Бобби вернул Лермонтова на место и спросил, чарующе глядя на меня:
— А вы не боитесь оказаться испорченным?
Нелепость этого вопроса рассмешила меня.
— Я стремительно обращаюсь в варочный котел английский привычек — дурных и хороших.
Теперь рассмеялся Бобби.
— Не бойтесь. Истинным англичанином вам никогда не стать, — сказал он. — Как и мне. По моим венам течет, перемешиваясь, ирландская, итальянская и русская кровь, но английской там нет ни капли. Мы оба граждане мира куда более широкого.
Я спросил, подразумевает ли это наше отличие от людей мирских и суетных.
— О да, — серьезно ответил он. — Весьма и весьма. Я, во всяком случае, отличаюсь от них безнадежно.

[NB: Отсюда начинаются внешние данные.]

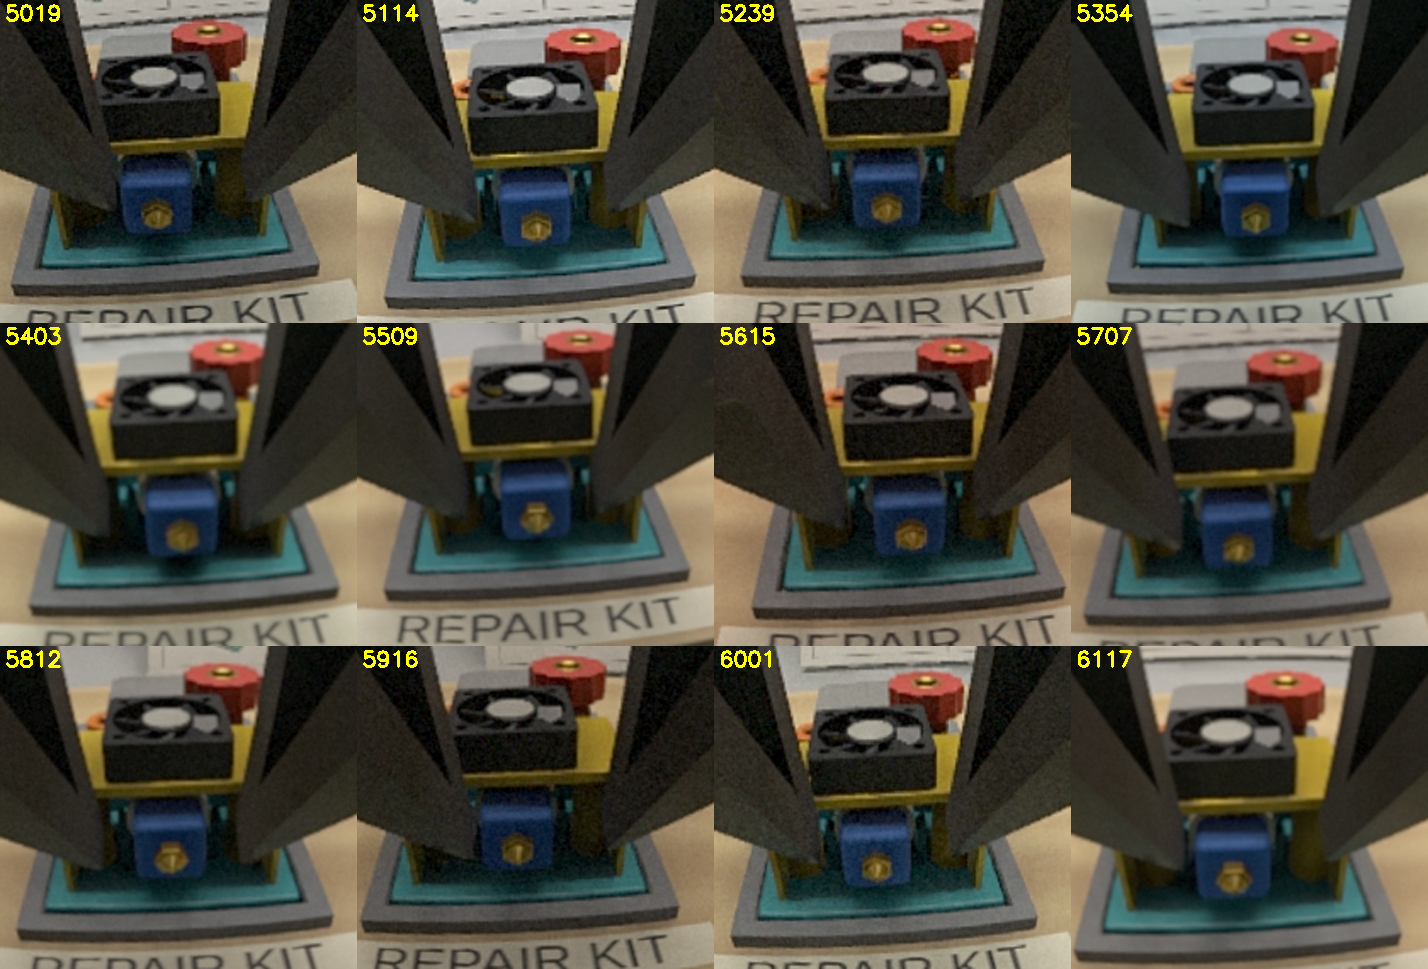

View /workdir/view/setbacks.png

Что, сколько я понимаю, можно сказать и о вас.
Я возразил, что определение «не от мира сего» ко мне, безусловно, неприменимо.
— О нет, нет, даже на миг не прилагайте его к себе.
Разговор у нас получался достаточно приятный, пусть и не очень понятный. Мне казалось, что в манерах Бобби сохранилась деликатная, бесхитростная светскость некоего давно исчезнувшего королевского двора. И когда чай заварился, я испытал облегчение.
Разливая его, я как бы между прочим осведомился, понравились ли Бобби альпийские зимние vacances.
По утонченному лицу Бобби пробежала тень.
— Брат рассказывал вам о них? — спросил он.
— Совсем немного. Полагаю, он прекрасно провел время. Брату это всегда удается.
— Прекрасно!
С этим восклицанием Бобби вскочил на ноги и принялся мерить шагами мою узенькую гостиную.
— Прекрасно! — повторил он так, точно находил само это слово оскорбительным. — Да, полагаю, так оно и было. Я оплачивал отель, оплачивал еду, ссужал ему мои лыжи. Я осыпал его щедрыми дарами. Да почему бы и нет? Такая малость! И что, по-вашему, из этого вышло? Что, по-вашему, могло выйти из этого? Его интересуют лишь женщины. Но вы ведь ни в малой мере не похожи на вашего брата, верно? Думаю, нет, не похожи. Он ничего о вас не рассказывает, но у меня такое чувство, что… Вам не кажется, что сейчас, вот в эту минуту, Судьба смеется над нами? И не кажется ли, что следует отпраздновать это?
— Собственно, что?
— О, не знаю, — ответил он с присущим ему редкостным смирением. — Все, наверное. Жизнь, любовь, безумие. lope. Отчаяние. Веселость. Все, что помогает нам существовать и дальше.